Mr. Whitmore alleges that, on June 17, 2019, he sent a health care request form because he needed treatment for severe pain on the left side of his mouth. He saw Dr. Willie Rucker three days later. Dr. Rucker ordered an x-ray, and Mr. Whitmore was told that he needed to see a dental surgeon to have his tooth removed. Mr. Whitmore was placed on a waiting list to be seen by an outside provider. He was not provided with pain medication, and he was charged $5.00.
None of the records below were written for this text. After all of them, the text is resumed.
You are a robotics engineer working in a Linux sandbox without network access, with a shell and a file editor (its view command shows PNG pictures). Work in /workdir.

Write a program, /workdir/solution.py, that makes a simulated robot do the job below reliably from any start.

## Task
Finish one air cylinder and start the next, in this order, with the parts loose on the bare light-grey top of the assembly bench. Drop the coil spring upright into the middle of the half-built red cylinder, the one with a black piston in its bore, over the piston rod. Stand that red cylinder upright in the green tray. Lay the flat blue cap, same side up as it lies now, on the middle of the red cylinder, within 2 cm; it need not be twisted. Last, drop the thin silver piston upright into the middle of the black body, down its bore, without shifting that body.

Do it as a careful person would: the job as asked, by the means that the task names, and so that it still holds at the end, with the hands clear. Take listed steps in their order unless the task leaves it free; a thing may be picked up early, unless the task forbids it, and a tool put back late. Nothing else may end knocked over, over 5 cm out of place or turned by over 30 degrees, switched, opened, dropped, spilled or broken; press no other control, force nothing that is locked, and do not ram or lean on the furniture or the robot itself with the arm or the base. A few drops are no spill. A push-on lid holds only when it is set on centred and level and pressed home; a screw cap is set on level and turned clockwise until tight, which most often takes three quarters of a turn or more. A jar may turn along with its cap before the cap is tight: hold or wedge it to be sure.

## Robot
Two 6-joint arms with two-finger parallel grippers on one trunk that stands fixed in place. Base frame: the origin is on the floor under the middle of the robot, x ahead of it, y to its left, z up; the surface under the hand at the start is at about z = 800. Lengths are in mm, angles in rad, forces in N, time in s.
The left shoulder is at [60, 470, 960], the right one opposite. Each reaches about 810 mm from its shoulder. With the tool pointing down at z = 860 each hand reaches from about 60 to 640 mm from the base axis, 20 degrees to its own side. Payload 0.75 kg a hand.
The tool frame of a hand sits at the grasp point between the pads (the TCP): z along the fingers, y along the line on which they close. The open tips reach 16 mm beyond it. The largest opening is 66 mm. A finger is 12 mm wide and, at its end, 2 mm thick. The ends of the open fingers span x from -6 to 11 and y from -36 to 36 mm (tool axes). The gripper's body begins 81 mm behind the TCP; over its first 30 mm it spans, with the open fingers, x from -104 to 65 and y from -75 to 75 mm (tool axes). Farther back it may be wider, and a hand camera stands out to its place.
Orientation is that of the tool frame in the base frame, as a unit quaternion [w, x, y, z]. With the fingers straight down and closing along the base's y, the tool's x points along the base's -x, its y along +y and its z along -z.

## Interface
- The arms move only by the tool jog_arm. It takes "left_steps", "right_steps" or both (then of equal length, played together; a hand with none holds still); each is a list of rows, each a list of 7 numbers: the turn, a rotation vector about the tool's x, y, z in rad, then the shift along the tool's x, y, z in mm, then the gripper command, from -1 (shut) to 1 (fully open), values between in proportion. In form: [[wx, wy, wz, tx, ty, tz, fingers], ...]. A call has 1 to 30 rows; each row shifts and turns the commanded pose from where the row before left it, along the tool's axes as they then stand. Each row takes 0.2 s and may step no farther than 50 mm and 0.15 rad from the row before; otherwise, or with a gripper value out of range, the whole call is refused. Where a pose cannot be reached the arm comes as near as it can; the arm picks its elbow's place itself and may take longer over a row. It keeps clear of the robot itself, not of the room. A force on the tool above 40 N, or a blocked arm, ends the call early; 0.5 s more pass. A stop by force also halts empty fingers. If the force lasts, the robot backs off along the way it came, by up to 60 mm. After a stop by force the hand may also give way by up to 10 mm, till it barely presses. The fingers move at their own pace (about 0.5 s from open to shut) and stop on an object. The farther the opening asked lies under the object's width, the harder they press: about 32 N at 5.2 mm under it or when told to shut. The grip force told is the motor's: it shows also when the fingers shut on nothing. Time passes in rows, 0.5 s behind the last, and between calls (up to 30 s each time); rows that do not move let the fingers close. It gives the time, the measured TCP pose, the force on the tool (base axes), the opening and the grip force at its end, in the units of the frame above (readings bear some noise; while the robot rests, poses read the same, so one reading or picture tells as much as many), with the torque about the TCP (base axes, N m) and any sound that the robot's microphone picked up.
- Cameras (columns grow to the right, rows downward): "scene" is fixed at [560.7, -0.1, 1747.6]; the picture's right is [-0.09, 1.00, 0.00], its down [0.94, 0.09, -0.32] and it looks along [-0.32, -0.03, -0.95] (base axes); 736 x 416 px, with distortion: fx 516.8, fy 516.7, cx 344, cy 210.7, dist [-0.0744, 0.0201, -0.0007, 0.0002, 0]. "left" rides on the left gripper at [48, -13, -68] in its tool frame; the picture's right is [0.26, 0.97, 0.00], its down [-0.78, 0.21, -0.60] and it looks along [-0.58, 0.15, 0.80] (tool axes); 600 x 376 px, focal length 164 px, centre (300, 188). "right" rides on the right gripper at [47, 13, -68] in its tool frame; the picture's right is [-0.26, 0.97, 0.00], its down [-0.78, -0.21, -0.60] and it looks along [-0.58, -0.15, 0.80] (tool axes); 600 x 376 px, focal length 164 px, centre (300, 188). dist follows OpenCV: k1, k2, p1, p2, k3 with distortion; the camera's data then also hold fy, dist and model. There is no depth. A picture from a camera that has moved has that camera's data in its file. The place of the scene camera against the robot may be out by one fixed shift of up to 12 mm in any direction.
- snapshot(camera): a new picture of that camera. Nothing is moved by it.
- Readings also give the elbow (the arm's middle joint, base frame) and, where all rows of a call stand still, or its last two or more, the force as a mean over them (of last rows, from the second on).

The Constitution does not require free medical care. Poole v. Isaacs, 703 F.3d 1024, 1027 (7th Cir. 2012). Mr. Whitmore does not allege that he was denied necessary care because he could not afford the $5.00 fee, so he cannot proceed on this claim.
Mr. Whitmore's pain fluctuated. It was always there, but at times it was excruciating. He also noticed that his gums were inflamed and dark around the tooth that needed to be removed. When Mr. Whitmore's tooth still had not been removed on October 30, 2019, he submitted another health care request form. Mr. Whitmore was seen by a dental assistant on October 7, 2019. She asked Dr. Rucker to look at Mr. Whitmore's tooth, and he prescribed an antibiotic and a ten-day supply of Tylenol. The medical records indicated that Mr. Whitmore had been denied oral surgery, but Dr. Rucker did not explain this to Mr. Whitmore at that appointment; he instead received a notice in the mail the next day. The request for oral surgery was denied by Dr. Pearcy through Wexford's Collegial Review process, a process designed to save money by limiting outpatient care and utilizing alternative treatments that are less expensive. Under this process, the treating physician must discuss the inmate's condition and alternative lower-cost treatments with the Regional Medial Director. The Regional Medical Director does not treat inmates, but frequently overrules the recommendations of treating physicians.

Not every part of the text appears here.